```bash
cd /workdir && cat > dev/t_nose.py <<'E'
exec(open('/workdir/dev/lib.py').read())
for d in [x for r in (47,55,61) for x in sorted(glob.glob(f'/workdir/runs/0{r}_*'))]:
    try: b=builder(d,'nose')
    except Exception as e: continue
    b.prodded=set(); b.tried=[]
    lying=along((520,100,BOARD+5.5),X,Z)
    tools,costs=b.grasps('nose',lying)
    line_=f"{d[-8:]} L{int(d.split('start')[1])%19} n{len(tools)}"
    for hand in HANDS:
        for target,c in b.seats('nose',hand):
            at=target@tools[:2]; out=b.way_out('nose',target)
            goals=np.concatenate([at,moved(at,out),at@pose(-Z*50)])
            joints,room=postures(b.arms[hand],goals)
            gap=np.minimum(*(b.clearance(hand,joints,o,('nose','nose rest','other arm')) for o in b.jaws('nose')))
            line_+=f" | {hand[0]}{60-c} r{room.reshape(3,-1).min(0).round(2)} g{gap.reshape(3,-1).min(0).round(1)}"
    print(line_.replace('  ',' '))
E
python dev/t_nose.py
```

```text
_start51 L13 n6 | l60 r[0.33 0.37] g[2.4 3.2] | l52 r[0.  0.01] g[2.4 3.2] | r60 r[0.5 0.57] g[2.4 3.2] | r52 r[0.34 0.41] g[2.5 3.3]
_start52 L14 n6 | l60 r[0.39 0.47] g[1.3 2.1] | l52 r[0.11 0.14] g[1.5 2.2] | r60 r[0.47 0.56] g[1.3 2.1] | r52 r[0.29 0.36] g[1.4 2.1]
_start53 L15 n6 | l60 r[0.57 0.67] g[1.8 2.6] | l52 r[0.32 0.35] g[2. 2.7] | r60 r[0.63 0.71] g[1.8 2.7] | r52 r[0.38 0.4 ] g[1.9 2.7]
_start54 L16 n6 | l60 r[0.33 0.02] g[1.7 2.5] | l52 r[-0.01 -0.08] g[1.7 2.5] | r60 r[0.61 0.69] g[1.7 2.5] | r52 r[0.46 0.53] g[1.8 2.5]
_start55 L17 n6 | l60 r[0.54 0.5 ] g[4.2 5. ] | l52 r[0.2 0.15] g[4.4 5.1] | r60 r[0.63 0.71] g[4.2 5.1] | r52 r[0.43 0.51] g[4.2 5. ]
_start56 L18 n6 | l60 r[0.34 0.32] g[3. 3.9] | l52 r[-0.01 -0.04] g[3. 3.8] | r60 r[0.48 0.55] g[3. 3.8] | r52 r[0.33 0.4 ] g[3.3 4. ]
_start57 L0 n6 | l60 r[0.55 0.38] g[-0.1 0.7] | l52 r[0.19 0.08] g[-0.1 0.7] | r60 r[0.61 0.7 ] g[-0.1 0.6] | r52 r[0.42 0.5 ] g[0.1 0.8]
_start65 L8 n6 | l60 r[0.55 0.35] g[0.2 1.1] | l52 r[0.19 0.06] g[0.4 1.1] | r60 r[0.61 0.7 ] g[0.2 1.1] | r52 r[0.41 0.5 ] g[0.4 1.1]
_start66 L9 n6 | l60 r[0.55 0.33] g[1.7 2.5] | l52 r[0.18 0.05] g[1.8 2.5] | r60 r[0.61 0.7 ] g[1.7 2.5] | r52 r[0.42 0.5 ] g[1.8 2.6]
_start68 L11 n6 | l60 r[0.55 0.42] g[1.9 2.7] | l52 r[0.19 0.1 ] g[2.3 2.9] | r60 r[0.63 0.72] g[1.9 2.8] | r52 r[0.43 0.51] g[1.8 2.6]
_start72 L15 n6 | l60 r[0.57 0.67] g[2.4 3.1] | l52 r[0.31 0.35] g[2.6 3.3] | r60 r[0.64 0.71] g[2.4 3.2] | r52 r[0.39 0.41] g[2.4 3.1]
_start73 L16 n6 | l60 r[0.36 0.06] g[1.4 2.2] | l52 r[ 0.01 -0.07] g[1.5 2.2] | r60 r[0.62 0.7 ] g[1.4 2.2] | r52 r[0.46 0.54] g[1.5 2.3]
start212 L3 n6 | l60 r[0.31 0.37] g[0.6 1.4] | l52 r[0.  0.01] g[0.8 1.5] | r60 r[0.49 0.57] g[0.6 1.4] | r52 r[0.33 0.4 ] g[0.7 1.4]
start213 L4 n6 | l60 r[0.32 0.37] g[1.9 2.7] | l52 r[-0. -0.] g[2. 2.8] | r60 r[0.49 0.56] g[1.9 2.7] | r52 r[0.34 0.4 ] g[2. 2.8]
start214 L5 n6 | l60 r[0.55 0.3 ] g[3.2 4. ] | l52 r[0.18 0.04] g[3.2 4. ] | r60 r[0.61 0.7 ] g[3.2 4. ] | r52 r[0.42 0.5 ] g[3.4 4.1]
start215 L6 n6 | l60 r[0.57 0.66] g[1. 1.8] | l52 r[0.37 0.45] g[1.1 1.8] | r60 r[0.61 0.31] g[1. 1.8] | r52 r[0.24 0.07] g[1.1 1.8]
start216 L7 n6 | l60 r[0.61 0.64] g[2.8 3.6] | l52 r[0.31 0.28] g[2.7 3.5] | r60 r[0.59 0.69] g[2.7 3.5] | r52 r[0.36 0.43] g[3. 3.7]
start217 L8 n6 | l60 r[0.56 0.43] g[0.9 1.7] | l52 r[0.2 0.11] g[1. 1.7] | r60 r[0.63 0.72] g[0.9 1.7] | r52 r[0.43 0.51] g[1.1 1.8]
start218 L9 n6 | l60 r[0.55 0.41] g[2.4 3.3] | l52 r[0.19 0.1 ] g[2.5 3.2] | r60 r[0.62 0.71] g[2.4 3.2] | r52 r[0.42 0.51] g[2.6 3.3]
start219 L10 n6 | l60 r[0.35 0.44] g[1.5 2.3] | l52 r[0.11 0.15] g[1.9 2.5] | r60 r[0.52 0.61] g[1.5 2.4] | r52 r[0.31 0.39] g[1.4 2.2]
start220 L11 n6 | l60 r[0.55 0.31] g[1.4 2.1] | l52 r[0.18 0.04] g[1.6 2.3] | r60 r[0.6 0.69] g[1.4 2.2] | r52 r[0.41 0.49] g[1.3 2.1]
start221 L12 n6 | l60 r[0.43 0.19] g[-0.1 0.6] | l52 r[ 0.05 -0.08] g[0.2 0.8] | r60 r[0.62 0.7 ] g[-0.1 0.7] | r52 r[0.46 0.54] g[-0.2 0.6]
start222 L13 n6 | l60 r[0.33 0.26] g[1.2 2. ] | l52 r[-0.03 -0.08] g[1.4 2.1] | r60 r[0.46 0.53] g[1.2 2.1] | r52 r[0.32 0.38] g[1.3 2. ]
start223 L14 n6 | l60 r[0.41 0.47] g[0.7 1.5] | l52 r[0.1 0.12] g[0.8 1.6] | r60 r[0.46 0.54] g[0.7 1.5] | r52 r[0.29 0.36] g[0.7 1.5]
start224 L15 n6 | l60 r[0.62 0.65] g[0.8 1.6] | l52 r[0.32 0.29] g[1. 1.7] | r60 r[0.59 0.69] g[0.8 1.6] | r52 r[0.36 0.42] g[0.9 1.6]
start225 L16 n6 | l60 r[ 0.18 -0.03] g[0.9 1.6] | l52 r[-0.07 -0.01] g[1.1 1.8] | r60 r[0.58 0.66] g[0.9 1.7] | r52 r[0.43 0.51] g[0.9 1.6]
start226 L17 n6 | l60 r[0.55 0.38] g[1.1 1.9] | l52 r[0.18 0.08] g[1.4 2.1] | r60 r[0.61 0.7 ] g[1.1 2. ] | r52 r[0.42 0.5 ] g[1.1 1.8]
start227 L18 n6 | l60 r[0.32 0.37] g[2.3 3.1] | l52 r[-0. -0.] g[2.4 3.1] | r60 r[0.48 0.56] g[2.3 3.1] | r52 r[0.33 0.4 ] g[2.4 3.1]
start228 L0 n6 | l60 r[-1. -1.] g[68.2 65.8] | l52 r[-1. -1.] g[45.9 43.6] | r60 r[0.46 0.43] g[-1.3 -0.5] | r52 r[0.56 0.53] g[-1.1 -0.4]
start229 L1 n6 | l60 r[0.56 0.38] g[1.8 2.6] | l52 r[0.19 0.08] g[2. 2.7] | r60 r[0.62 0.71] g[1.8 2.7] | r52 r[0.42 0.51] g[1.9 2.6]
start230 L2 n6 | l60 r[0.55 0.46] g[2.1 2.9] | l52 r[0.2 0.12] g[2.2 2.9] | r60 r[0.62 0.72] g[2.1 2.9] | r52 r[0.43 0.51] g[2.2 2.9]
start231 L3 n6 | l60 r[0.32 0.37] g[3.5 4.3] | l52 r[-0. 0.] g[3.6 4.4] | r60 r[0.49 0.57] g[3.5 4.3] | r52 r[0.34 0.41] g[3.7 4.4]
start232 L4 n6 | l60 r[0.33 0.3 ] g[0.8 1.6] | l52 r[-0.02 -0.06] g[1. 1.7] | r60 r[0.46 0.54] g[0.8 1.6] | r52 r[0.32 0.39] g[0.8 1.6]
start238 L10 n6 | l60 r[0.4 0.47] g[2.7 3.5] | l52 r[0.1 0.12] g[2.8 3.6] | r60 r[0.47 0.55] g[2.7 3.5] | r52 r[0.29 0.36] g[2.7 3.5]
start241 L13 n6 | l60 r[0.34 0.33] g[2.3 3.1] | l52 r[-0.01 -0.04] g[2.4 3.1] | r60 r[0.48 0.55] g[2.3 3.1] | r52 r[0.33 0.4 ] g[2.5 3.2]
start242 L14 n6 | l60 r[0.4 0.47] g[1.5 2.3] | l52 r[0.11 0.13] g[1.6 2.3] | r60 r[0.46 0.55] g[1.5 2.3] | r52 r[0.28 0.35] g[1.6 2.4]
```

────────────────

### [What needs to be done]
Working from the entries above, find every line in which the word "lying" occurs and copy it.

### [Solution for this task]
    lying=along((520,100,BOARD+5.5),X,Z)
    tools,costs=b.grasps('nose',lying)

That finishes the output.